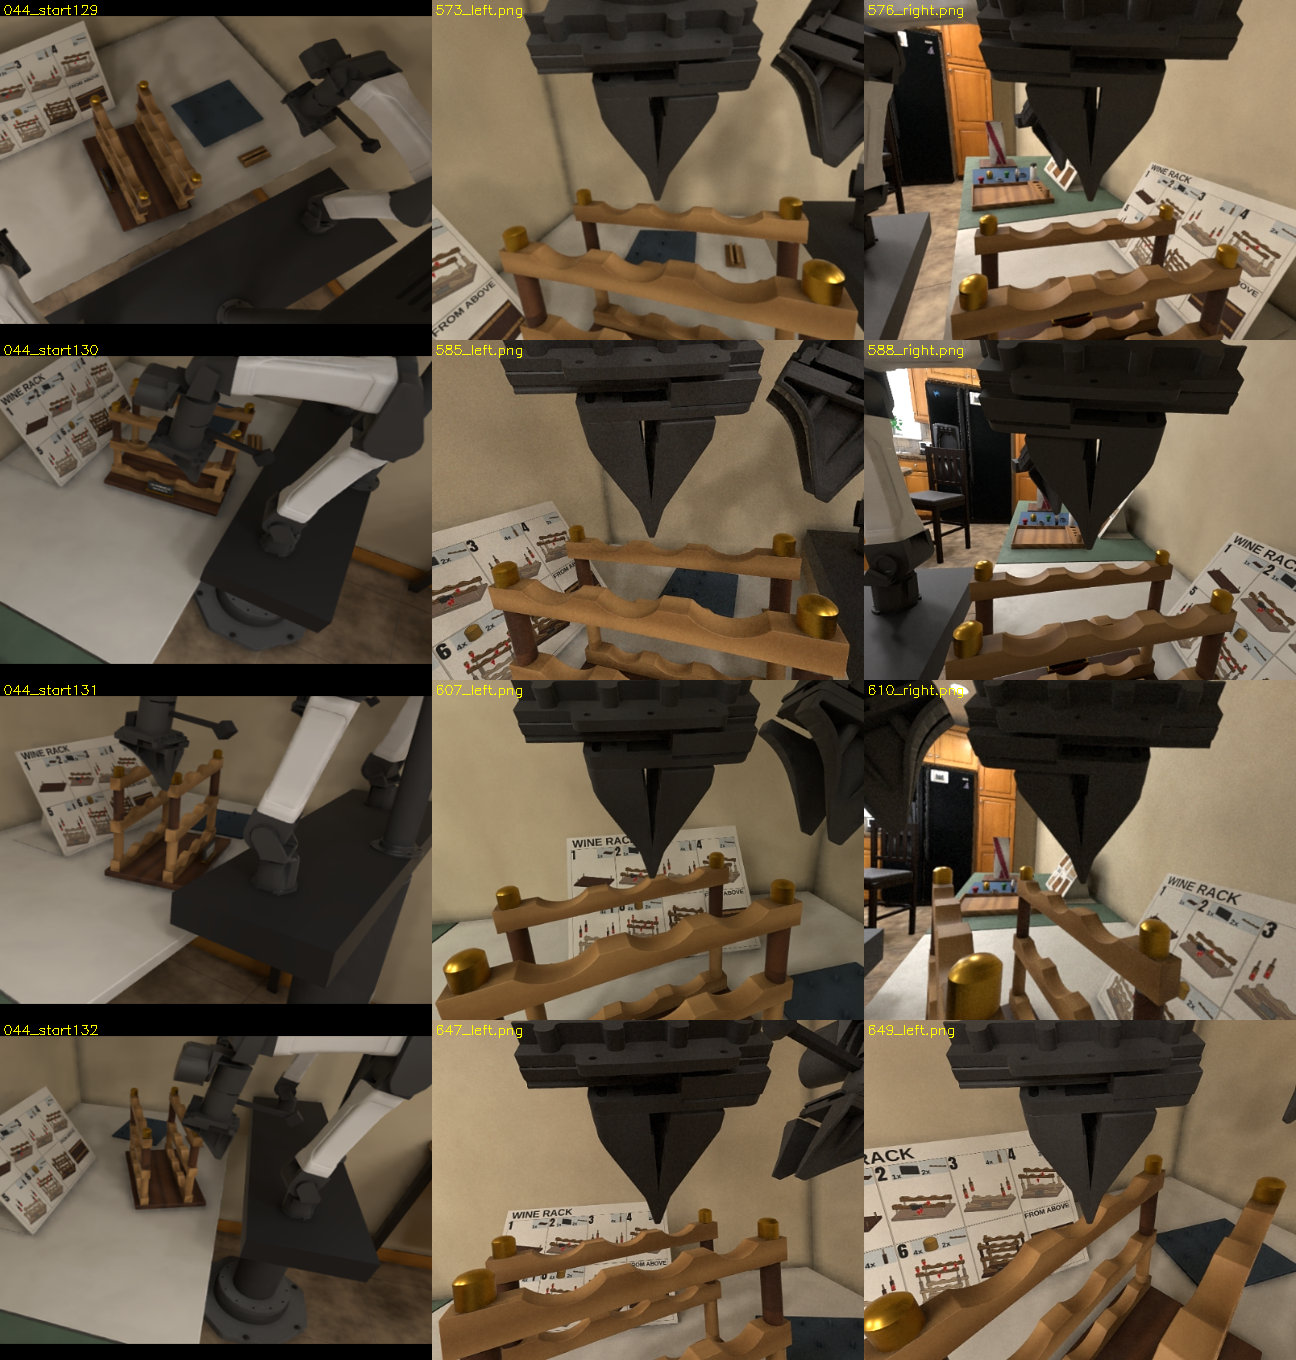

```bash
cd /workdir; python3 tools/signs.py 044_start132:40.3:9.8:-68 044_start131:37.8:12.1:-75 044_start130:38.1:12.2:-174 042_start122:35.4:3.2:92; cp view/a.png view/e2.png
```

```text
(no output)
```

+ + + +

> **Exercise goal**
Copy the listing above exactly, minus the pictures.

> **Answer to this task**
```bash
cd /workdir; python3 tools/signs.py 044_start132:40.3:9.8:-68 044_start131:37.8:12.1:-75 044_start130:38.1:12.2:-174 042_start122:35.4:3.2:92; cp view/a.png view/e2.png
```

```text
(no output)
```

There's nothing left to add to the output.